ISLAM AGAMA KESEHATAN

ISLAM AGAMA KESEHATAN

Jumat, 04 Mei 2012

Memahami Cita-Cita dan Obsesi

Plato: Jangan sekali-kali engkau mencintai orang yang cita-citanya lebih rendah dari cita-citamu, sementara obsesinya lebih tinggi dari obsesimu dan kecerdikannya melebihi kecerdikanmu.
Sumber. Mulyadi Kertanegara, The Best Chicken Soup of the Philosopehers, (Bandung: Hikmah, 2005), hal. 59


Cita-cita sepertinya planning jangka panjang yang telah diukuti oleh usaha-usaha untuk mencapainya. Sedangkan obsesi persistent idea dominating a person's mind. Terkadang kita baru berobsesi belum bercita-cita, tetapi kita mengatakan cita-cita. Obsesi baru sekedar gagasan pikiran yang belum diikuti oleh usaha untuk mencapainya. Mulai sekarang, mari kita sesuaikan bahasa cita-cita dan obsesi.

Sementara tahun 1980 an sampai 1990-an, saya masih mendengar orang-orang yang belajar bahasa Inggris di Indonesia, mengatakan pintar dengan “clever”. Baru tahun 2000, saya mendengarnya dari dosen bahasa Inggris bahwa clever itu sudah disebut dengan cerdik, alias licik seperti kancil.
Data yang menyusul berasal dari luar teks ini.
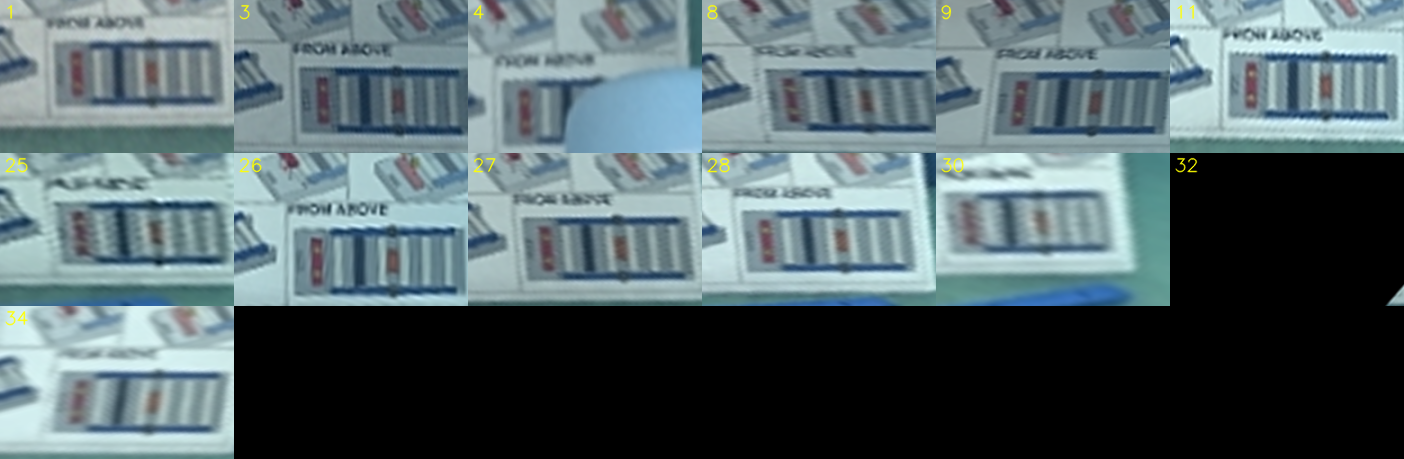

Untuk itu janganlah gunakan lagi isitilah, “cerdik pandai” untuk mengatakan alim-ulama. Itu sudah tidak responsive dengan zamannya alias using.

Kalimat gnomologis Plato di atas mengajarkan kita untuk mencari kawan yang rajin, apalagi kawan hidup yang diharapkan selama-lamanya. “Tidur dipagi hari katanya mewariskan kemiskinan”. Memang saya juga sangat sadar, bahwa orang-orang yang cepat bangun pagi dan bergegas melaksanakan tugas kepada Allah dan tugas duniawi, itu menjadi  idola saya.  Pernah saya dengan K.H. Hasan Abdulah Sahal, salah satu pimpinan Pondok Modern Gontor mengatakan bahwa orang yang cantik itu adalah orang yang bersedia bangun di tengah malam dan berkomunikasi dengan Allah (tahajjud).

Jika waktu tahajjud saja ia dapatkan, logikanya waktu shubuhnya juga baik. Tetapi fenomenaya, sering saya alami ya Allah, ketika bangun untuk tahajjud, maka menjelang shubuh ngantuk berat. Itu barangkali mesti diatasi. Tidak tepat logika tahajjud yang sunat diikuti, shubuhnya terlamabat. Kalimat hikmat Plato di atas kita tafsirkan dalam kalimat singkat, “Jangan Menikah Dengan Orang Malas!”.